Tooth enamel is the hardest substance in the human body. It has to be, given the relentless demands made on our teeth daily to sustain life by chewing, grinding and tearing up food. And why can tooth enamel outlive us?

That's the question an American research team sought to answer -- and did -- thanks to some pretty brainy thinking and some really cool technologies. Basically, the reason why our tooth enamel is stronger than our bones is because the imperfections in tooth enamel taken together create a crystal substance that ranks fifth on the Mohs scale of mineral hardness.

This scale measures the scratch resistance of various minerals through the ability of harder material to scratch softer material. A rank of one is the softest (talc) and number 10, the hardest (diamond). In this scale, our tooth enamel is ranked as an "apatite,” which is as tough as obsidian or volcanic glass. Apatite is the appropriate word for tooth enamel, by the way.
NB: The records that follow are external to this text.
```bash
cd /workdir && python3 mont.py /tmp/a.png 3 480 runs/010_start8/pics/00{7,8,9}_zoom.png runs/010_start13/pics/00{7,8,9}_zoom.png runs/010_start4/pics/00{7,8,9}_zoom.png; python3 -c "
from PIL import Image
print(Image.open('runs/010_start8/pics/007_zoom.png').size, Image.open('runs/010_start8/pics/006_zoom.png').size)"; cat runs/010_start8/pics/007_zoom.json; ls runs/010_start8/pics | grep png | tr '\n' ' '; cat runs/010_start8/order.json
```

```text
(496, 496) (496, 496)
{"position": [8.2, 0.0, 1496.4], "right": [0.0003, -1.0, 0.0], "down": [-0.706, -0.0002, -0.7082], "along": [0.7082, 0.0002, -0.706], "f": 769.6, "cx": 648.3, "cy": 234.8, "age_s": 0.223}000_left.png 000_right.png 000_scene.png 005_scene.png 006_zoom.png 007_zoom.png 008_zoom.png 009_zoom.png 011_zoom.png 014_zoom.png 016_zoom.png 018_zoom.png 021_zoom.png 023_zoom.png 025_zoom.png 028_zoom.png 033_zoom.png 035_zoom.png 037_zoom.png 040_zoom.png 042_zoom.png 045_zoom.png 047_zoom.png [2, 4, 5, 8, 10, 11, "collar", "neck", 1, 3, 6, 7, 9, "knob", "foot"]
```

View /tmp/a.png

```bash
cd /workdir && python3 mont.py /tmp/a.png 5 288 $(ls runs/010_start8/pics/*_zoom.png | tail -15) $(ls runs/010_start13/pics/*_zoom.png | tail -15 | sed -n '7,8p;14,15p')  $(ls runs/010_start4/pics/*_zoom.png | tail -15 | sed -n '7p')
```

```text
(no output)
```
More specifically, the authors of a study about tooth enamel published recently in the journal, Nature Communications, found that enamel's secret lies in the imperfect alignment of the many "hydroxyapatite crystals" that are the building blocks of a tooth's enamel rods. These enamel rods are long and thin, and are around 50 nanometers wide and 10 micrometers long.

Led by Prof. Pupa Gilbert from the University of Wisconsin-Madison, the team also consisted of members from the Massachusetts Institute of Technology (MIT) in Cambridge and the University of Pittsburgh.

Prof. Gilbert took a detailed look at the structure of enamel to determine how tooth enamel manages to stay functional and intact for more than a lifetime.

"How does it prevent catastrophic failure?" was one of the key questions the research team sought to answer, said Prof. Gilbert.

The use of cutting edge imaging technology in the research was a given but wouldn't answer the question completely. For that, the research team had to rely on a technique called "polarization-dependent imaging contrast (PIC) mapping," which Prof. Gilbert designed, to visualize how individual crystals in tooth enamel are aligned.

The research team acknowledged that before the advent of PIC mapping, it would have been impossible to study enamel with this level of detail.

"You can measure and visualize, in color, the orientation of individual nanocrystals and see many millions of them at once," Prof. Gilbert explained about the edge given the team by PIC mapping.

"The architecture of complex biominerals, such as enamel, becomes immediately visible to the naked eye in a PIC map."

Teeth
Researchers found that a severe periodontitis could increase risk of hypertension by 49 percent. Pixabay

Researchers uncovered patterns when viewing the structure of enamel using PIC mapping. "By and large, we saw that there was not a single orientation in each rod, but a gradual change in crystal orientations between adjacent nanocrystals," according to Prof. Gilbert. "And then the question was, 'Is this a useful observation?'"

To test if the change in crystal alignment influences the way that enamel responds to stress, the team used a computer model simulating the forces hydroxyapatite crystals experience when a person chews.

Researchers placed two blocks of crystals next to each other so the blocks touched along one edge. Crystals within each of the two blocks were aligned, but the crystals met at an angle where they came in contact with the other block.

In several trials, researchers altered the angle at which the two blocks of crystals met. They found a crack was formed when they applied pressure if they perfectly aligned the two blocks at the interface where they met.

When the crystals were only slightly misaligned, however, the interface deflected the crack and prevented it from spreading.

"If there is an ideal angle of misorientation, I bet it's the one in our mouths," she mused.

Study co-author Cayla Stifler sought to prove this by returning to the original PIC mapping information and measuring the angles between adjacent crystals. After incredibly painstaking work, Stifler found that one degree was the most common size of misorientation. The maximum misorientation was 30 degrees.

This observation agreed with the simulation. The conclusion: smaller angles seem better able to deflect cracks.

"Now we know that cracks are deflected at the nanoscale and, thus, can't propagate very far. That's the reason our teeth can last a lifetime without being replaced," Prof. Gilbert concluded.